Uklikinfo.com – Sering dijumpai saat gempa hingga beberapa waktu setelahnya keluhan pusing dan mual. Para ilmuwan menyebutnya phantom earthquakes atau jishin-yoi (Jepang).
Fenomena pusing dan mual sehabis gempa telah banyak dilaporkan antara lain ketika gempa 6,4 skala Richter mengguncang Kunamoto, Jepang, pada April 2016. Hingga beberapa bulan pasca kejadian, sebanyak 200 orang masih melaporkan mual dan gangguan keseimbangan, yang oleh para ahli disebut sebagai ‘post-earthquake dizziness syndrome’ (PEDS).
Ada beberapa teori yang menjelaskan fenomena ini. Pertama, keluhan mual dan pusing sehabis gempa terjadi dengan mekanisme serupa dengan mabuk perjalanan atau motion sickness. Saat guncangan terjadi, gerakan yang dialami tubuh dan yang teramati secara visual tidak sinkron sehingga muncul berbagai keluhan tidak nyaman.
Kedua, masih dengan keadaan yang sama, akibat guncangan. Pada tubuh terdapat sistem keseimbangan, Sistem ini dikenal juga sebagai sistem vestibularis. Telinga salah satu didalamnya.
Di telinga dalam terdapat bagian berbentuk semi lingkaran yang berisi cairan dan sensor yang menyerupai rambut-rambut halus, dikenal sebagai kanalis semisirkularis. Bagian inilah yang membantu menjaga keseimbangan.
Di bagian ujung lingkaran tersebut, terdapat organ bernama utrikulus dan sakulus. Keduanya memiliki sel-sel rambut sensorik. Jika dilihat lebih dalam, di sel-sel ini ada lagi bagian kecil bernama otokonia. Inilah partikel yang sangat berperan dalam keseimbangan.

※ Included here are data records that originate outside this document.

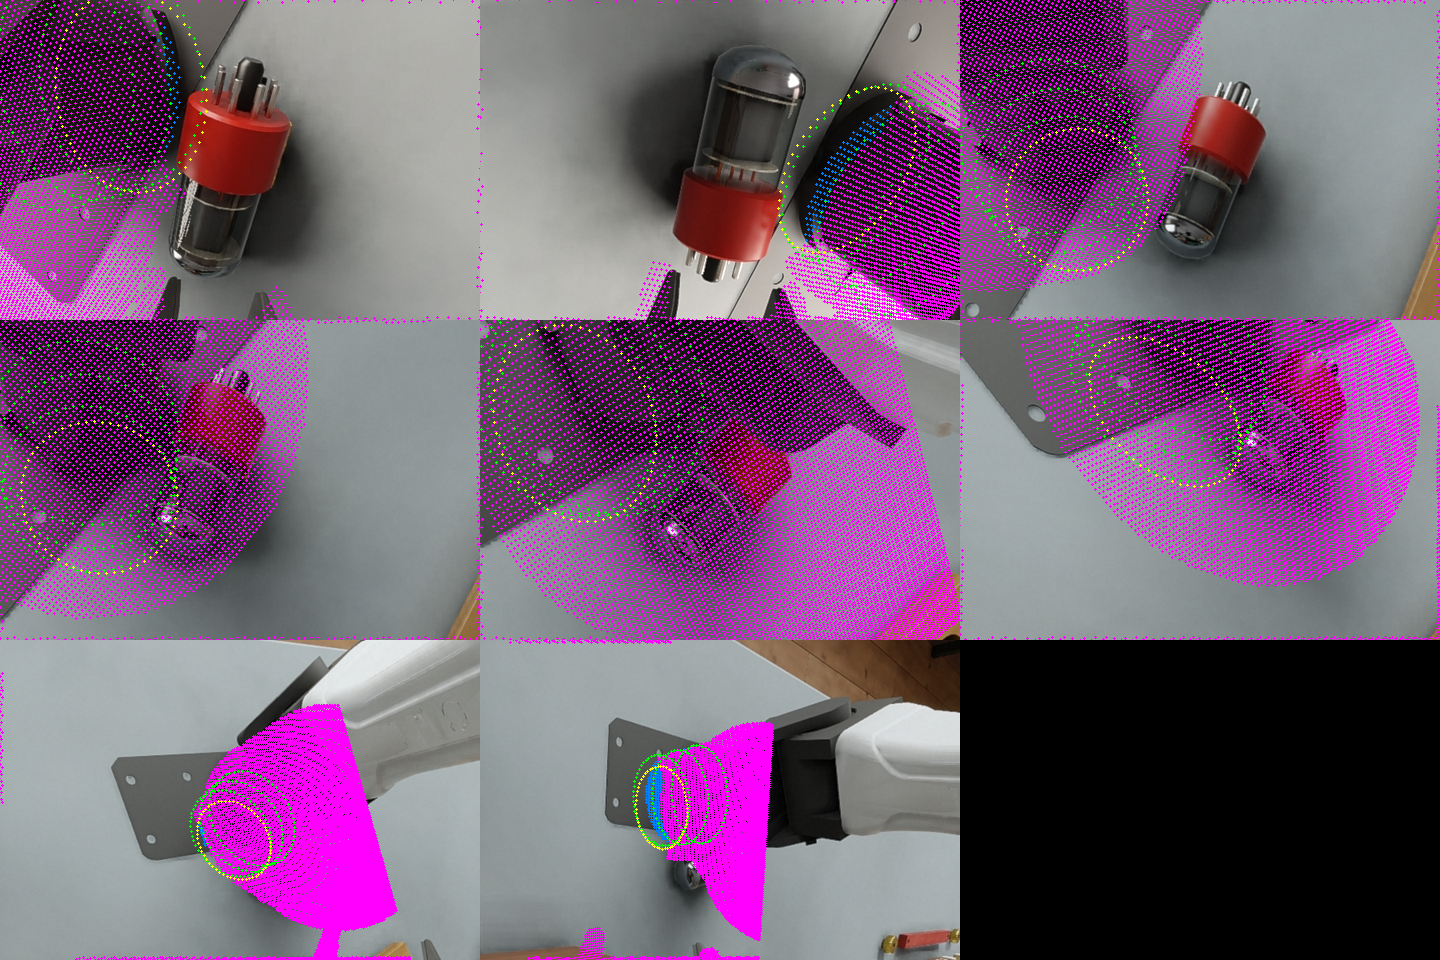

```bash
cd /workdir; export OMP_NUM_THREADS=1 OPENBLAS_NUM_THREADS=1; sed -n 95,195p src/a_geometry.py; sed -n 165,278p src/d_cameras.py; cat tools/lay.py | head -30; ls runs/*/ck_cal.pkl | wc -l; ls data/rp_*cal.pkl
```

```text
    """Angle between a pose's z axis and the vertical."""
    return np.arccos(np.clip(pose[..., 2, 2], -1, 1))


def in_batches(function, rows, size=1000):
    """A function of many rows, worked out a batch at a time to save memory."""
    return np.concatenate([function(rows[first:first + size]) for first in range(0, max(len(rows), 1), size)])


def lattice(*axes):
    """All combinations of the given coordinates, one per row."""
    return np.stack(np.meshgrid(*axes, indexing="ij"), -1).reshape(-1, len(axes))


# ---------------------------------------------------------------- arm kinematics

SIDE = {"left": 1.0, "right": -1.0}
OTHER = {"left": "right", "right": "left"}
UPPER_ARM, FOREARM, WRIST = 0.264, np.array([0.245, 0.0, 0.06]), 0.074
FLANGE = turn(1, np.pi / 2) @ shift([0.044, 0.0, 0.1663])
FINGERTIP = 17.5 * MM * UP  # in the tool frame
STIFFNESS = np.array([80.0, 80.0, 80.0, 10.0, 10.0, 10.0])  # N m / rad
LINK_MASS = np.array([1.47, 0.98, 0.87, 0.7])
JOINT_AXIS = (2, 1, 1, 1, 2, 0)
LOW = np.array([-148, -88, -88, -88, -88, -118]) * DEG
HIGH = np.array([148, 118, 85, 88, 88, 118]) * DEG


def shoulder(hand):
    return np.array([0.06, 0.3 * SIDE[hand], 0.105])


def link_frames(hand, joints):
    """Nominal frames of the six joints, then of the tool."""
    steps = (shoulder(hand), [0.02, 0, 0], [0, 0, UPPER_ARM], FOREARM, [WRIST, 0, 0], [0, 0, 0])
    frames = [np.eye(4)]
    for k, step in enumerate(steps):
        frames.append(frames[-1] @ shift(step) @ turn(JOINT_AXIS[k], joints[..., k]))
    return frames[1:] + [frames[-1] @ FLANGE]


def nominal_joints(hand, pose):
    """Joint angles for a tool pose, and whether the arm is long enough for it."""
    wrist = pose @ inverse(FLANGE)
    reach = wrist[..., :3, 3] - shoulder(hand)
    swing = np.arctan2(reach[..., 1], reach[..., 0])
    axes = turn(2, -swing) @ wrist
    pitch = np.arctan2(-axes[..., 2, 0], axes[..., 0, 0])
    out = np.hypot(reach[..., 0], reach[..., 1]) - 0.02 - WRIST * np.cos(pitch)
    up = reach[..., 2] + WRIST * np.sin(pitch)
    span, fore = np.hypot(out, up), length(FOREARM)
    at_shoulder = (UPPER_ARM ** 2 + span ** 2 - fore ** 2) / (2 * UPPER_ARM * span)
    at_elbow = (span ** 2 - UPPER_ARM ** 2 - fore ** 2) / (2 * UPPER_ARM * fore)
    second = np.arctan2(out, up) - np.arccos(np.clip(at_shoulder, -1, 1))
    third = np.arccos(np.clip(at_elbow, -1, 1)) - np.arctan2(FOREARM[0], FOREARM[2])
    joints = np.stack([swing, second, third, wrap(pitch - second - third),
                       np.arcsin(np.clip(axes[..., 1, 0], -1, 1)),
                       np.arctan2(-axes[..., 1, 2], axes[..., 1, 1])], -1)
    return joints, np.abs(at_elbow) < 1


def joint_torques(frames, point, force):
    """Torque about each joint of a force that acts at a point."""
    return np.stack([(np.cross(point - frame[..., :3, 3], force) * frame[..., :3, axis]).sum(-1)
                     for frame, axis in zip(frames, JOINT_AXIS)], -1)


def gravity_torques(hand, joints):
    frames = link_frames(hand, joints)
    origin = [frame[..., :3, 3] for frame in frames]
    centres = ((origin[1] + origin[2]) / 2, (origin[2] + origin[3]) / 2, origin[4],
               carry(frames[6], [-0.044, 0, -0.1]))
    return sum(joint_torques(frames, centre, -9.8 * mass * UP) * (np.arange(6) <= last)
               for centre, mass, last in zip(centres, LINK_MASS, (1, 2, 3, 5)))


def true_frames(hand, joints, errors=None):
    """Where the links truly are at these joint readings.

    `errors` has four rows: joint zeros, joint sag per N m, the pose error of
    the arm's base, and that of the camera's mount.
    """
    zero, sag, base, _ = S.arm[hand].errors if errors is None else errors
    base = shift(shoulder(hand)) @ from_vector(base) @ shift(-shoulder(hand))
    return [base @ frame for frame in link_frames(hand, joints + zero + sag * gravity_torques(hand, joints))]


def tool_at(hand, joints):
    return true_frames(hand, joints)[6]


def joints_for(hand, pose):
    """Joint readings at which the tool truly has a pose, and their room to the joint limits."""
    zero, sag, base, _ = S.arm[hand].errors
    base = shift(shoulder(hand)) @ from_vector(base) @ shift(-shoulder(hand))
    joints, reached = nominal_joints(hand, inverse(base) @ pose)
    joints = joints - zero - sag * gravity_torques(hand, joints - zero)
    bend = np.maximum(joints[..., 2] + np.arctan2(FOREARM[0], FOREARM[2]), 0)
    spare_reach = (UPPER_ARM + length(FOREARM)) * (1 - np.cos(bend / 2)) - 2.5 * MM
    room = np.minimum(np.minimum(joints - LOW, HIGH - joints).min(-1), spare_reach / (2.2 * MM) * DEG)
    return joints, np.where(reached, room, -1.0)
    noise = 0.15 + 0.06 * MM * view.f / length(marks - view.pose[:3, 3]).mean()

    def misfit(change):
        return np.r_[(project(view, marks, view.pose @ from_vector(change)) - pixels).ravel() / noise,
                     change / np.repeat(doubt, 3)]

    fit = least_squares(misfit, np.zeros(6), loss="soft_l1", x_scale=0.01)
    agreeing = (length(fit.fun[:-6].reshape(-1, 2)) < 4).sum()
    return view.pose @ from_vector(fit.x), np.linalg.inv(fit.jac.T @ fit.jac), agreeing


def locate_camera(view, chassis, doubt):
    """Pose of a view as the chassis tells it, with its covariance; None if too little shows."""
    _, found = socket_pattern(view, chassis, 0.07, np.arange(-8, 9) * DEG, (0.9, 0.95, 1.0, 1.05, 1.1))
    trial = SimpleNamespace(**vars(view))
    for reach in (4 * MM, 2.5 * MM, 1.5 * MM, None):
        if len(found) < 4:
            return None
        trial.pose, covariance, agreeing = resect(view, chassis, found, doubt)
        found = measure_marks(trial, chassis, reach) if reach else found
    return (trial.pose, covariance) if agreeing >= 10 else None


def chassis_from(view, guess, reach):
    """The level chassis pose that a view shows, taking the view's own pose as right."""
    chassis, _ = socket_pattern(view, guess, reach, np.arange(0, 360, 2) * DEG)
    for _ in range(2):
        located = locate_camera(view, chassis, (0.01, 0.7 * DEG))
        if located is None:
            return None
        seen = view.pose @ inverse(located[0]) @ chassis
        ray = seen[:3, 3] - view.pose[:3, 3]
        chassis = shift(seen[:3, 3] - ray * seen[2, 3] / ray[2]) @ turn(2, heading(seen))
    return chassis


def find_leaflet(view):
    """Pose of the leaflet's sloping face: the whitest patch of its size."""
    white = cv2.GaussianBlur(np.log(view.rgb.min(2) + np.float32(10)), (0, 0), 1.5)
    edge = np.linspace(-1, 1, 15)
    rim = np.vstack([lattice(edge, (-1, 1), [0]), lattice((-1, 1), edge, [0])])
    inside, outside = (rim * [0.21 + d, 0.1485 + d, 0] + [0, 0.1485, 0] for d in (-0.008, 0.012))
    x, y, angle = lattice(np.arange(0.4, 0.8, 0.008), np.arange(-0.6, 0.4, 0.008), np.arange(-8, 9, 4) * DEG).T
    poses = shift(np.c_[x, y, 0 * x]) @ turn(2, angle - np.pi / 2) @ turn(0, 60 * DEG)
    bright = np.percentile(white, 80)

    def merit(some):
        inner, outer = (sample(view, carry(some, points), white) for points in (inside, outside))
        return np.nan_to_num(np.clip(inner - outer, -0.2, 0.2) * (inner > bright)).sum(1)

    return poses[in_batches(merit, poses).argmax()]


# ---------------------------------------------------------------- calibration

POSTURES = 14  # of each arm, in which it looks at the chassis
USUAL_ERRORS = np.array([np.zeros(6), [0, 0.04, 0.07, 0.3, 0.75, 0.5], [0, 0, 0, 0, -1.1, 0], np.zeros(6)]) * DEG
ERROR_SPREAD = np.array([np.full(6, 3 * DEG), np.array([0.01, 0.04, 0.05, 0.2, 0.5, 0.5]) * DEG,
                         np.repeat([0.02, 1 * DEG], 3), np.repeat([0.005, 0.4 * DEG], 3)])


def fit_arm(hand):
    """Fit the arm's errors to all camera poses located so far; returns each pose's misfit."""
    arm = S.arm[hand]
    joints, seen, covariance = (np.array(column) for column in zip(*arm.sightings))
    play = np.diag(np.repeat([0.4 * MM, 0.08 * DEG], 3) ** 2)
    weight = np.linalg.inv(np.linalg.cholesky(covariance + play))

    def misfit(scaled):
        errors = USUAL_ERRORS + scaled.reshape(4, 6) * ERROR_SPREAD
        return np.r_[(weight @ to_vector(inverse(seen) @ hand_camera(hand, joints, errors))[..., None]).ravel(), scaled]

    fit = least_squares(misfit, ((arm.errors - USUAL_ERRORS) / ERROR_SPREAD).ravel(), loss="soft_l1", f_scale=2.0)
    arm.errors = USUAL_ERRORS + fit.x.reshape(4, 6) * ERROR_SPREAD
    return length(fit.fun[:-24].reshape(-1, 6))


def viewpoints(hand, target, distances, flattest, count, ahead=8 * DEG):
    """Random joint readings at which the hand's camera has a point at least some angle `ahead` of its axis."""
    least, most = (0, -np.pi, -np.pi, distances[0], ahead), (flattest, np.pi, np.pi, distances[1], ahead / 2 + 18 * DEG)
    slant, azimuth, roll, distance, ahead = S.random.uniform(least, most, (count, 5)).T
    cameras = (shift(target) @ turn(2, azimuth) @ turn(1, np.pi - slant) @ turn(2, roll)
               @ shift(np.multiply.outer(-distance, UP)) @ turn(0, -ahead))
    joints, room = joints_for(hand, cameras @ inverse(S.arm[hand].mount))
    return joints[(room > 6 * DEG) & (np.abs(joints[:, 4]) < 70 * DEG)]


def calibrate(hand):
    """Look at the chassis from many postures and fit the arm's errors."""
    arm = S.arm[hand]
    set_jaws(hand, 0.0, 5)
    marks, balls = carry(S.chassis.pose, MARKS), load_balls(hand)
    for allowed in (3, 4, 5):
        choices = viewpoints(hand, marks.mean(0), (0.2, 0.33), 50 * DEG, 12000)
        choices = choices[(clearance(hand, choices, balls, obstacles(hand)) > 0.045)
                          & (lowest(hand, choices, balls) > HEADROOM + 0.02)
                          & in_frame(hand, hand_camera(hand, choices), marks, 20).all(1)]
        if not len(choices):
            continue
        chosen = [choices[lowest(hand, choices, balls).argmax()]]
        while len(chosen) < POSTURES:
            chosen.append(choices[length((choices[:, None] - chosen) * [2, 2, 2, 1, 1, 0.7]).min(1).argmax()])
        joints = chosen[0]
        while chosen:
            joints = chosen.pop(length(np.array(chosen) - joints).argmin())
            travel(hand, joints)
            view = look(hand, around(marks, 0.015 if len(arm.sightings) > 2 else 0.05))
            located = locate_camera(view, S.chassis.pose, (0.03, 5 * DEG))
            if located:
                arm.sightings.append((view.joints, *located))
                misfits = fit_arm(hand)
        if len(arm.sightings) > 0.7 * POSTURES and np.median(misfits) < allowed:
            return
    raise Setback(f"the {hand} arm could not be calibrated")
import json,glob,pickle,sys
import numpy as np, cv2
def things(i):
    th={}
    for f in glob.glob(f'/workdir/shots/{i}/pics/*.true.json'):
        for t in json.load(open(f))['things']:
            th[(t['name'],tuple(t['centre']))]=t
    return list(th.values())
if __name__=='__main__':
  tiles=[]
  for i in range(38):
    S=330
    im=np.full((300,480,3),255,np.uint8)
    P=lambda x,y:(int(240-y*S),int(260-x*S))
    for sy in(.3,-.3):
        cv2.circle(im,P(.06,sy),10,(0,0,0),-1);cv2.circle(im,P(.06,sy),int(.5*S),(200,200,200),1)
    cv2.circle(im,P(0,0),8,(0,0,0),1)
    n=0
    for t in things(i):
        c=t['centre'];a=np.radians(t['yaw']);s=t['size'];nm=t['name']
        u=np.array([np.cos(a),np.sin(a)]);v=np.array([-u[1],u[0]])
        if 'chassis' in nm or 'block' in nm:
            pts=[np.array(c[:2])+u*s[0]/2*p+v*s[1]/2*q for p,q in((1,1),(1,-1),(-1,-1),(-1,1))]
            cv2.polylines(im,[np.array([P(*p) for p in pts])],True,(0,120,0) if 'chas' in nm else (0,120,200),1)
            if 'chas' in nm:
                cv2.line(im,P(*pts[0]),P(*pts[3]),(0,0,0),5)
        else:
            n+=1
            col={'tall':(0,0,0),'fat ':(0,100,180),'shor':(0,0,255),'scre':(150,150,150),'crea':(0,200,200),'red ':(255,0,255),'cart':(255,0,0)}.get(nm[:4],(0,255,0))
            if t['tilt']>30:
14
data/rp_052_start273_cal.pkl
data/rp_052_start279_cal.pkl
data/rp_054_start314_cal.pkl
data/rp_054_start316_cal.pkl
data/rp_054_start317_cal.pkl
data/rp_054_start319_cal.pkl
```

Otokonia bekerja membantu memonitor posisi kepala saat beradaptasi dengan gravitasi. Saat posisi kepala tidak daat beradaptasi dengan gravitasi (guncangan) akibat gempa, maka akan timbul keluhan pusing yang dapat berlanjut pada keadaan mual.
Adanya otokonia ini juga memungkinkan Anda naik ke ketinggian atau turun ke kedalaman tertentu, seperti naik dan turun di dalam lift atau berada di dalam mobil yang sedang berjalan, dengan tetap stabil, seimbang, dan tidak pusing.
Teori lain yang menjelaskan fenomena ini adalah fobia terhadap gempa susulan. Bahkan ketika gempa susulan tidak benar-benar terjadi, tubuh mengantisipasinya dengan kepanikan.